Cualquiera que no se enfrente a la cuestión con unas gigantescas anteojeras ideológicas no podrá dejar de estar de acuerdo en que la actual crisis económica tiene parte de su origen en las múltiples trabas que se ponen a la iniciativa empresarial.
Y no estamos hablando de una percepción irreal de exceso de burocracia o de un empeño en pro de ese "capitalismo de mercados desregulados" del que tanto se habla pero que en realidad está muy lejos de existir, y menos aún en España, un país que genera 13.000 nuevas normas cada año, y eso sin contar las de los ayuntamientos y otras administraciones locales.
Tan monstruosa maraña legal que reclama del empresario una inversión absolutamente desproporcionada de recursos y esfuerzos para poder tan sólo aclararse y conocer sus muchísimas obligaciones. Cumplirlas, por supuesto, puede suponer un imposible que lleve a muchas compañías al cierre o, lo que quizá todavía sea peor, a fracasar antes de que puedan siquiera echar a andar.
En este sentido, no es cuestión baladí que, tal y como reflejan diversos ránkings, la España de los seis millones de parados esté a la cola del mundo desarrollado en diversos aspectos relacionados con la creación y la apertura de empresas.

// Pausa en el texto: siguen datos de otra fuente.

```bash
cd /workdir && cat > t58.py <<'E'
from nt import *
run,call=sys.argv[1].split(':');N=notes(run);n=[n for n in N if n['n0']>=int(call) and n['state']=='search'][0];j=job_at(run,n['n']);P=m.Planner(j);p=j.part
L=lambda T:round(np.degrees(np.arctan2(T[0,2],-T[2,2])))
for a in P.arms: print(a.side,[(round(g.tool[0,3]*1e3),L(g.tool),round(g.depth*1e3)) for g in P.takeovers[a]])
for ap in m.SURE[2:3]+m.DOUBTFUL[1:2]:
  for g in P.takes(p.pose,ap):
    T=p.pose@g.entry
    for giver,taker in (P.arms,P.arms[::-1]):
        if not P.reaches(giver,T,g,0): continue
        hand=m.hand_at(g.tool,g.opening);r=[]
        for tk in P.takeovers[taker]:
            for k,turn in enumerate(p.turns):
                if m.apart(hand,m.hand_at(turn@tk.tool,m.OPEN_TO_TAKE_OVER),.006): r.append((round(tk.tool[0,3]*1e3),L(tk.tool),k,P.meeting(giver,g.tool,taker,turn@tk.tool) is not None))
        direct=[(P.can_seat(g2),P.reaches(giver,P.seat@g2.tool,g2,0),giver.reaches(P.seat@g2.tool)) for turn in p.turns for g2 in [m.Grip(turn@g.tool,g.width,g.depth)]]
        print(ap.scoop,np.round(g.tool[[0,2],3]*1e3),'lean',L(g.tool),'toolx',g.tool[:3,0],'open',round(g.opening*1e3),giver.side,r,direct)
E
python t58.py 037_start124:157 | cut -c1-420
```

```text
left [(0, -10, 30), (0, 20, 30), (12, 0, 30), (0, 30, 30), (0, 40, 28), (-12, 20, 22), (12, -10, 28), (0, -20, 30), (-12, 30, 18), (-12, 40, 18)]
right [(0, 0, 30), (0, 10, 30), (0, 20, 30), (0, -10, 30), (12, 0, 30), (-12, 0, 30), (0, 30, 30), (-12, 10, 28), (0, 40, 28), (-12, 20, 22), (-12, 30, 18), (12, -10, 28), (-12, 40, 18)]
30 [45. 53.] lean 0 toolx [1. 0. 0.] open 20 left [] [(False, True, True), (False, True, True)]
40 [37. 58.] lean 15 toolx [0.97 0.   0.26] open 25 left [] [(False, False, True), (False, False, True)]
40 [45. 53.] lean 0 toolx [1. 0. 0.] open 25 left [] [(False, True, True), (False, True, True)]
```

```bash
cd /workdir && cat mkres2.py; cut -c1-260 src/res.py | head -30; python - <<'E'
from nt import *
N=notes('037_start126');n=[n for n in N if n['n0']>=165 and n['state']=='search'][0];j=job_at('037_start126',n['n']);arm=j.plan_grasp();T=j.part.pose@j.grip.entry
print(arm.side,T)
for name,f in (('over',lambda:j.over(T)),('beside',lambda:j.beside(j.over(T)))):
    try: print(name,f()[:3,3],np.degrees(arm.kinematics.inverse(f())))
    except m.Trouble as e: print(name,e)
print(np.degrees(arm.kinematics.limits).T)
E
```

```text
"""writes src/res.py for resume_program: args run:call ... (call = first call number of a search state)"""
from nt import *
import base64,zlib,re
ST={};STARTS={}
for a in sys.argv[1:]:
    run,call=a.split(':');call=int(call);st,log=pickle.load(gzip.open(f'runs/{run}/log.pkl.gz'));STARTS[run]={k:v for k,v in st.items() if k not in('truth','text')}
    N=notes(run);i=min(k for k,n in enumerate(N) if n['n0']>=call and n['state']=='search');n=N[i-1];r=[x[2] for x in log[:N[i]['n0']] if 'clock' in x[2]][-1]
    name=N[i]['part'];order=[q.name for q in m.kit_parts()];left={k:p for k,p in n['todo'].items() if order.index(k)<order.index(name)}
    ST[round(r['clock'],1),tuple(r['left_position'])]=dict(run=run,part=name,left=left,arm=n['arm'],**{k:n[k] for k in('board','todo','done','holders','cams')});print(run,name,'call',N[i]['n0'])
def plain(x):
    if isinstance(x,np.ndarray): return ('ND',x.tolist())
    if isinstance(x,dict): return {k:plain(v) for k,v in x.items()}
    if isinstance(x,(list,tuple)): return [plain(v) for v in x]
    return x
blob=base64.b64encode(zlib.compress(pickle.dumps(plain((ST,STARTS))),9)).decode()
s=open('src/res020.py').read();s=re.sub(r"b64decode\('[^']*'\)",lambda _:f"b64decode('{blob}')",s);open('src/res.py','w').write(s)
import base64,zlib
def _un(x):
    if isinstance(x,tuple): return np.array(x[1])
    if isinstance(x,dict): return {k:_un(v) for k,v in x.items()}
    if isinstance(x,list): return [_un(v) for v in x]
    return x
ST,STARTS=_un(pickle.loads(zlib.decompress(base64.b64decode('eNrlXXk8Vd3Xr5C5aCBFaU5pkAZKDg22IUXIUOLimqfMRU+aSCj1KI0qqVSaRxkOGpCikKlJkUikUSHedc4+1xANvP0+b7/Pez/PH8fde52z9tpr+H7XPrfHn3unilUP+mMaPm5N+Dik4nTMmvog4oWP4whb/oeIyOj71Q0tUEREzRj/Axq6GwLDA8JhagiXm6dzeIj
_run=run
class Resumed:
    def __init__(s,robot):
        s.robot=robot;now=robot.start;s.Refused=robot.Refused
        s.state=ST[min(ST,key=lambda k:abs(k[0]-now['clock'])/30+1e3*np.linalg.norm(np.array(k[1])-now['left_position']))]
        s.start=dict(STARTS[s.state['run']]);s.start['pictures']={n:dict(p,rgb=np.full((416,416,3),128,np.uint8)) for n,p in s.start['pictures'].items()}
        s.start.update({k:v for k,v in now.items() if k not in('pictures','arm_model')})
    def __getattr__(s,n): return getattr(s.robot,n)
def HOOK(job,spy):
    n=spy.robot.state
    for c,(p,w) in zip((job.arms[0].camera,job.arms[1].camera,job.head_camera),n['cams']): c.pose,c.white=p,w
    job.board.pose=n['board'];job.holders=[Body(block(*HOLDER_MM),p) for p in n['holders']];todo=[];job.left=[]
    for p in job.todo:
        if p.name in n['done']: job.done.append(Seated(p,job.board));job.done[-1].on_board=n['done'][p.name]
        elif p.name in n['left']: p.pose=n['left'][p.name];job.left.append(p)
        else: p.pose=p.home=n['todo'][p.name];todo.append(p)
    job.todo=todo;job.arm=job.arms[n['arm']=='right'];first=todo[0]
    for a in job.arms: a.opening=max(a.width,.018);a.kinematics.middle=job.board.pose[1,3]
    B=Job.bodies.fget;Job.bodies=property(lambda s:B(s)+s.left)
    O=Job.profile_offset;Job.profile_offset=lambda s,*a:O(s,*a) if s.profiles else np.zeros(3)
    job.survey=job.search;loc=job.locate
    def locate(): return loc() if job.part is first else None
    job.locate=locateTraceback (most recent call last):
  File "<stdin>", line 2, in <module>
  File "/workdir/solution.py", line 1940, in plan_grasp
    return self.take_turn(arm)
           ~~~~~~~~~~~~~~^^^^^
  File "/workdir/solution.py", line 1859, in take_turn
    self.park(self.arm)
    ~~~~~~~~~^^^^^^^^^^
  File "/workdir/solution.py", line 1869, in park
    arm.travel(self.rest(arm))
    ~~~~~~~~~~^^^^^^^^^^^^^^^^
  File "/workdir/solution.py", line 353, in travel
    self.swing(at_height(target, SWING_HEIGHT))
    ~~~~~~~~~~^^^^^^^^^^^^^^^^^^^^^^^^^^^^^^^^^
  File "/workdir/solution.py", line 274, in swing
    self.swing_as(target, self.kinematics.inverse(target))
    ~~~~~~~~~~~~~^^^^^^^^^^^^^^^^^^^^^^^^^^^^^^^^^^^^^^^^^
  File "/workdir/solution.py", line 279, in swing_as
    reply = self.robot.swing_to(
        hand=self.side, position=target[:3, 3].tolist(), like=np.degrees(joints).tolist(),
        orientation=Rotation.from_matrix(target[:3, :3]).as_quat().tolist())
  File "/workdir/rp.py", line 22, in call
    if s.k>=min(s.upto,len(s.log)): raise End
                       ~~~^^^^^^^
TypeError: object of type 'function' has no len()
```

Sin duda hay otras, pero esa agresividad contra las empresas, los empresarios y, en general, la libre actividad económica es una de las causas más importantes de la crisis que padecemos.
Es necesario no sólo poner coto a la hipertrofia normativa, sino ir mucho más allá: es preciso un cambio profundo de mentalidad tanto entre los dirigentes como en los ciudadanos, que lleve a unos y otros a comprender que lo único que puede frenar esta insostenible sangría del mercado de trabajo es, precisamente, facilitar el funcionamiento de los únicos agentes económicos que han demostrado que sirven para crear empleos: las empresas.
Mientras no sea un país más favorable a la iniciativa empresarial, España seguirá siendo un páramo en lo que a empleo se refiere.